Les partisans de la voie "eurasienne" de la Russie soulignent à juste titre que la Russie formerait un "appentis" surdimensionné de la maison européenne et que le pays comprend une très importante composante territoriale asiatique. Toutefois, cela n'abolit nullement le premier obstacle insurmontable à ce jour et qui consiste en un écart entre le développement politique de la Russie et celui de l'Europe.

En l'absence de cet obstacle, l'autre problème, à savoir les dimensions gigantesques de l'"ours russe" et ses particularités eurasiatiques, ne serait pas un frein à l'alliance. Après tout, la maison européenne héberge aujourd'hui des cultures extrêmement variées.

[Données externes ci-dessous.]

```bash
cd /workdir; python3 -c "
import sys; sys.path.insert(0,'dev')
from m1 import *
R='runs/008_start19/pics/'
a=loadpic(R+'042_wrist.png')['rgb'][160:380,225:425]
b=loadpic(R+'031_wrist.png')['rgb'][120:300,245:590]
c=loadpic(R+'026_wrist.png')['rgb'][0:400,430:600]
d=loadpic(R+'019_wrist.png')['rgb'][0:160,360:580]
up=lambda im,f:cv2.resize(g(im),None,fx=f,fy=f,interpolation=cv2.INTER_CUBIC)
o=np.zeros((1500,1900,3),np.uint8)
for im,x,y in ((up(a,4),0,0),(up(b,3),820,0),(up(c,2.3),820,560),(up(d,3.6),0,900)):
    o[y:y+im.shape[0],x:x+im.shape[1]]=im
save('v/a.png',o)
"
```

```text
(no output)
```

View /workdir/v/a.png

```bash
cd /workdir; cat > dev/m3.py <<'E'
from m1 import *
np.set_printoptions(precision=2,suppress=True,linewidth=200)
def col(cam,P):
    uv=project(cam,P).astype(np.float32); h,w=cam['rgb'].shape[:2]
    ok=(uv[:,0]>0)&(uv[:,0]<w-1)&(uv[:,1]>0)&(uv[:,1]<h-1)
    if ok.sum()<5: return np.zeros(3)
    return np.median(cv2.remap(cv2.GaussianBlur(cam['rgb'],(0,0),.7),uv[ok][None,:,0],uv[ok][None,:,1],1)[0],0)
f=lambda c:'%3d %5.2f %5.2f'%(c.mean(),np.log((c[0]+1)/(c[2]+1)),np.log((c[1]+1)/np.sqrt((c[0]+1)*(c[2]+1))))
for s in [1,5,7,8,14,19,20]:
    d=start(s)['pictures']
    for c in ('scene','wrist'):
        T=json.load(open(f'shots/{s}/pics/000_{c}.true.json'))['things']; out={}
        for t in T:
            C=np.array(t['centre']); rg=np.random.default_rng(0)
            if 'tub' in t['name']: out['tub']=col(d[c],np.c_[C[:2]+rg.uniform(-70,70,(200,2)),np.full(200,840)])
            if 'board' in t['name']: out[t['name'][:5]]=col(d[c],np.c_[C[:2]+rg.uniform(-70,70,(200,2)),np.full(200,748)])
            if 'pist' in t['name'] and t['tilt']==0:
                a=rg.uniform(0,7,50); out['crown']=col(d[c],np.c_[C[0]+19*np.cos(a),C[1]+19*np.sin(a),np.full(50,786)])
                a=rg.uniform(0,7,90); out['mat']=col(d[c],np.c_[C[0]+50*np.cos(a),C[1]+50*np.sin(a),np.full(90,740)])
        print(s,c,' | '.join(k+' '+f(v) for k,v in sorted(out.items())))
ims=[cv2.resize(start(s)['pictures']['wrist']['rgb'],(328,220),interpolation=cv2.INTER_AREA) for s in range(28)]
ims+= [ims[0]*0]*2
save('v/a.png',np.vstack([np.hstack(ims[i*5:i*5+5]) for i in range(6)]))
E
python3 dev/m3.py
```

Qui plus est, la perspective géopolitique fait que l'Union européenne renforcée par la Russie, ainsi que la Russie renforcée par l'UE, ne feraient que profiter en joignant leurs forces dans le contexte de l'émergence sur l'échiquier mondial de nouveaux centres de force auxquels le Vieux Continent et la Russie ne seraient en mesure de s'opposer sérieusement que conjointement. Ce phénomène incite objectivement la Russie et l'Europe à se rapprocher et il n'est donc pas exclu que le rêve de longue date de l'empereur Alexandre I de Russie puisse se réaliser un jour.